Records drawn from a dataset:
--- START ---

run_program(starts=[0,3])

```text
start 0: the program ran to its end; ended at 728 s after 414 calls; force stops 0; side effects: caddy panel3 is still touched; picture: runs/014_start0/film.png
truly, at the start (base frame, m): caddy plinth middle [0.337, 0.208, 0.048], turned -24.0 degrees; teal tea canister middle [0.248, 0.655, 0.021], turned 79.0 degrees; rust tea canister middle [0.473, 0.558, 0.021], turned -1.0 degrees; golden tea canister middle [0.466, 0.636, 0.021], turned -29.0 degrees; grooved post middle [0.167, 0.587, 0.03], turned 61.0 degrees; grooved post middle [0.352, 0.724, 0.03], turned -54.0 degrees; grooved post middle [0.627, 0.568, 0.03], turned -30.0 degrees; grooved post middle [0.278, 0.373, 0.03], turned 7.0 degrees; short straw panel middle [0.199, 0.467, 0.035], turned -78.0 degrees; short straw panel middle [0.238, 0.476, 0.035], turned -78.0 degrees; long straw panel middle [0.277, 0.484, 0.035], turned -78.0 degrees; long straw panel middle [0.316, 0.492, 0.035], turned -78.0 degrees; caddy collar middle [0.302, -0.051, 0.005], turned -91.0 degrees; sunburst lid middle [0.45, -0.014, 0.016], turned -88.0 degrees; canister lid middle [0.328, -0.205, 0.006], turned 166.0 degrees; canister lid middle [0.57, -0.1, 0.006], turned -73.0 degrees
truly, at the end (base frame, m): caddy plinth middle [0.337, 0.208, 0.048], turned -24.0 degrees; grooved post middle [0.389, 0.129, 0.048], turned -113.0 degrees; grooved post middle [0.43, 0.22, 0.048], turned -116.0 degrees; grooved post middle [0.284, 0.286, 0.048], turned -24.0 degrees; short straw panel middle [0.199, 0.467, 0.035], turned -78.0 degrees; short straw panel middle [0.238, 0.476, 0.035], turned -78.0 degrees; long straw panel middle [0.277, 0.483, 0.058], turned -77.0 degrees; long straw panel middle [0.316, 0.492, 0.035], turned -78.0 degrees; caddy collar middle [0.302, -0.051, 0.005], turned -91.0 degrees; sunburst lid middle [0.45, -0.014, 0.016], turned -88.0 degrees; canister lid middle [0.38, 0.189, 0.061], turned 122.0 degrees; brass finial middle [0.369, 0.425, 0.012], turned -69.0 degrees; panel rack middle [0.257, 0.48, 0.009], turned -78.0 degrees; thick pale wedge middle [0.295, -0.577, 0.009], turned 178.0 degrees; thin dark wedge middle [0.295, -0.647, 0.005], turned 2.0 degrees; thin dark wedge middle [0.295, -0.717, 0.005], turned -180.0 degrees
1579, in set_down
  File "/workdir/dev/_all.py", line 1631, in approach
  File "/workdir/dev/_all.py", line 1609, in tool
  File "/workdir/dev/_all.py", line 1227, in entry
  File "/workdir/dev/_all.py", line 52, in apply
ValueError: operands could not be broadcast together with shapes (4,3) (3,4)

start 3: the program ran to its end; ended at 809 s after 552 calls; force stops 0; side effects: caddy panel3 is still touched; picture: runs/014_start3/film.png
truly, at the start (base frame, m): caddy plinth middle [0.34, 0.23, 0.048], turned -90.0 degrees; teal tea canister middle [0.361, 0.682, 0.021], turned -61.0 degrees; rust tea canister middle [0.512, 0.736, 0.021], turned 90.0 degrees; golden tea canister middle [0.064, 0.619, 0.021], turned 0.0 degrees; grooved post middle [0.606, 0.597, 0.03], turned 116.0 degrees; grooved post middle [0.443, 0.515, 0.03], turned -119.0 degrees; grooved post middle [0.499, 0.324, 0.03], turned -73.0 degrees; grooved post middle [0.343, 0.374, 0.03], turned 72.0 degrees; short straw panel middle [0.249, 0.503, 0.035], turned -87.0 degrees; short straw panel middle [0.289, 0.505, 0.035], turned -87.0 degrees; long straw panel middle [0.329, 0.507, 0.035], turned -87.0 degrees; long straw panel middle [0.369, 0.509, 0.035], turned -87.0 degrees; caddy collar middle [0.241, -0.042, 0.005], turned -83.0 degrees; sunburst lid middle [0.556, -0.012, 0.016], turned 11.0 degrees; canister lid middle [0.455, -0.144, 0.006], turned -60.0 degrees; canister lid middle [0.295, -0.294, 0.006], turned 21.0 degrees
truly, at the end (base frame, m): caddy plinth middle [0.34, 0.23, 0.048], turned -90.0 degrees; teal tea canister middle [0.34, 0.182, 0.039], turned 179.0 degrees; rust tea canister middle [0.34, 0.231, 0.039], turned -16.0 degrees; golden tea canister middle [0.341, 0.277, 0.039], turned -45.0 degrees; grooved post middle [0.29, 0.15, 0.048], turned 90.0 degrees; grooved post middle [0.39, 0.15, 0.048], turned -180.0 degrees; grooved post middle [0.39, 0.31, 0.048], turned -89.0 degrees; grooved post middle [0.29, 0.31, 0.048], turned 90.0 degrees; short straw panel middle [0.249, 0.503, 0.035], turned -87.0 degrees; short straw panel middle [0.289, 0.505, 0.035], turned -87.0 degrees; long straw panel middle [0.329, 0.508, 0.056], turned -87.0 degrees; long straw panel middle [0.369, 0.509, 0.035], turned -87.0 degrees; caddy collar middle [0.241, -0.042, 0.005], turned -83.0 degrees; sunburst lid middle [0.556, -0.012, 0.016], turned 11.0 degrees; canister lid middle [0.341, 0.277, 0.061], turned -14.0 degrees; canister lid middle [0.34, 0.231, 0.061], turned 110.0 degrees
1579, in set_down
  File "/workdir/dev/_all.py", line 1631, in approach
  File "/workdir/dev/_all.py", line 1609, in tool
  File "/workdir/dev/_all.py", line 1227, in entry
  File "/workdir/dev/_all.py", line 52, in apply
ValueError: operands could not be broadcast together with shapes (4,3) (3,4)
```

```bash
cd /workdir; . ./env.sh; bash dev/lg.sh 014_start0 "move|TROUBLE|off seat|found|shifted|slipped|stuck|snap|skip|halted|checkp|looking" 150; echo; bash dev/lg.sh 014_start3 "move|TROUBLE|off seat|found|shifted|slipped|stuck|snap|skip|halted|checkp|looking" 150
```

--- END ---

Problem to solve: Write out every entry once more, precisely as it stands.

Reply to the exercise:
run_program(starts=[0,3])

```text
start 0: the program ran to its end; ended at 728 s after 414 calls; force stops 0; side effects: caddy panel3 is still touched; picture: runs/014_start0/film.png
truly, at the start (base frame, m): caddy plinth middle [0.337, 0.208, 0.048], turned -24.0 degrees; teal tea canister middle [0.248, 0.655, 0.021], turned 79.0 degrees; rust tea canister middle [0.473, 0.558, 0.021], turned -1.0 degrees; golden tea canister middle [0.466, 0.636, 0.021], turned -29.0 degrees; grooved post middle [0.167, 0.587, 0.03], turned 61.0 degrees; grooved post middle [0.352, 0.724, 0.03], turned -54.0 degrees; grooved post middle [0.627, 0.568, 0.03], turned -30.0 degrees; grooved post middle [0.278, 0.373, 0.03], turned 7.0 degrees; short straw panel middle [0.199, 0.467, 0.035], turned -78.0 degrees; short straw panel middle [0.238, 0.476, 0.035], turned -78.0 degrees; long straw panel middle [0.277, 0.484, 0.035], turned -78.0 degrees; long straw panel middle [0.316, 0.492, 0.035], turned -78.0 degrees; caddy collar middle [0.302, -0.051, 0.005], turned -91.0 degrees; sunburst lid middle [0.45, -0.014, 0.016], turned -88.0 degrees; canister lid middle [0.328, -0.205, 0.006], turned 166.0 degrees; canister lid middle [0.57, -0.1, 0.006], turned -73.0 degrees
truly, at the end (base frame, m): caddy plinth middle [0.337, 0.208, 0.048], turned -24.0 degrees; grooved post middle [0.389, 0.129, 0.048], turned -113.0 degrees; grooved post middle [0.43, 0.22, 0.048], turned -116.0 degrees; grooved post middle [0.284, 0.286, 0.048], turned -24.0 degrees; short straw panel middle [0.199, 0.467, 0.035], turned -78.0 degrees; short straw panel middle [0.238, 0.476, 0.035], turned -78.0 degrees; long straw panel middle [0.277, 0.483, 0.058], turned -77.0 degrees; long straw panel middle [0.316, 0.492, 0.035], turned -78.0 degrees; caddy collar middle [0.302, -0.051, 0.005], turned -91.0 degrees; sunburst lid middle [0.45, -0.014, 0.016], turned -88.0 degrees; canister lid middle [0.38, 0.189, 0.061], turned 122.0 degrees; brass finial middle [0.369, 0.425, 0.012], turned -69.0 degrees; panel rack middle [0.257, 0.48, 0.009], turned -78.0 degrees; thick pale wedge middle [0.295, -0.577, 0.009], turned 178.0 degrees; thin dark wedge middle [0.295, -0.647, 0.005], turned 2.0 degrees; thin dark wedge middle [0.295, -0.717, 0.005], turned -180.0 degrees
1579, in set_down
  File "/workdir/dev/_all.py", line 1631, in approach
  File "/workdir/dev/_all.py", line 1609, in tool
  File "/workdir/dev/_all.py", line 1227, in entry
  File "/workdir/dev/_all.py", line 52, in apply
ValueError: operands could not be broadcast together with shapes (4,3) (3,4)

start 3: the program ran to its end; ended at 809 s after 552 calls; force stops 0; side effects: caddy panel3 is still touched; picture: runs/014_start3/film.png
truly, at the start (base frame, m): caddy plinth middle [0.34, 0.23, 0.048], turned -90.0 degrees; teal tea canister middle [0.361, 0.682, 0.021], turned -61.0 degrees; rust tea canister middle [0.512, 0.736, 0.021], turned 90.0 degrees; golden tea canister middle [0.064, 0.619, 0.021], turned 0.0 degrees; grooved post middle [0.606, 0.597, 0.03], turned 116.0 degrees; grooved post middle [0.443, 0.515, 0.03], turned -119.0 degrees; grooved post middle [0.499, 0.324, 0.03], turned -73.0 degrees; grooved post middle [0.343, 0.374, 0.03], turned 72.0 degrees; short straw panel middle [0.249, 0.503, 0.035], turned -87.0 degrees; short straw panel middle [0.289, 0.505, 0.035], turned -87.0 degrees; long straw panel middle [0.329, 0.507, 0.035], turned -87.0 degrees; long straw panel middle [0.369, 0.509, 0.035], turned -87.0 degrees; caddy collar middle [0.241, -0.042, 0.005], turned -83.0 degrees; sunburst lid middle [0.556, -0.012, 0.016], turned 11.0 degrees; canister lid middle [0.455, -0.144, 0.006], turned -60.0 degrees; canister lid middle [0.295, -0.294, 0.006], turned 21.0 degrees
truly, at the end (base frame, m): caddy plinth middle [0.34, 0.23, 0.048], turned -90.0 degrees; teal tea canister middle [0.34, 0.182, 0.039], turned 179.0 degrees; rust tea canister middle [0.34, 0.231, 0.039], turned -16.0 degrees; golden tea canister middle [0.341, 0.277, 0.039], turned -45.0 degrees; grooved post middle [0.29, 0.15, 0.048], turned 90.0 degrees; grooved post middle [0.39, 0.15, 0.048], turned -180.0 degrees; grooved post middle [0.39, 0.31, 0.048], turned -89.0 degrees; grooved post middle [0.29, 0.31, 0.048], turned 90.0 degrees; short straw panel middle [0.249, 0.503, 0.035], turned -87.0 degrees; short straw panel middle [0.289, 0.505, 0.035], turned -87.0 degrees; long straw panel middle [0.329, 0.508, 0.056], turned -87.0 degrees; long straw panel middle [0.369, 0.509, 0.035], turned -87.0 degrees; caddy collar middle [0.241, -0.042, 0.005], turned -83.0 degrees; sunburst lid middle [0.556, -0.012, 0.016], turned 11.0 degrees; canister lid middle [0.341, 0.277, 0.061], turned -14.0 degrees; canister lid middle [0.34, 0.231, 0.061], turned 110.0 degrees
1579, in set_down
  File "/workdir/dev/_all.py", line 1631, in approach
  File "/workdir/dev/_all.py", line 1609, in tool
  File "/workdir/dev/_all.py", line 1227, in entry
  File "/workdir/dev/_all.py", line 52, in apply
ValueError: operands could not be broadcast together with shapes (4,3) (3,4)
```

```bash
cd /workdir; . ./env.sh; bash dev/lg.sh 014_start0 "move|TROUBLE|off seat|found|shifted|slipped|stuck|snap|skip|halted|checkp|looking" 150; echo; bash dev/lg.sh 014_start3 "move|TROUBLE|off seat|found|shifted|slipped|stuck|snap|skip|halted|checkp|looking" 150
```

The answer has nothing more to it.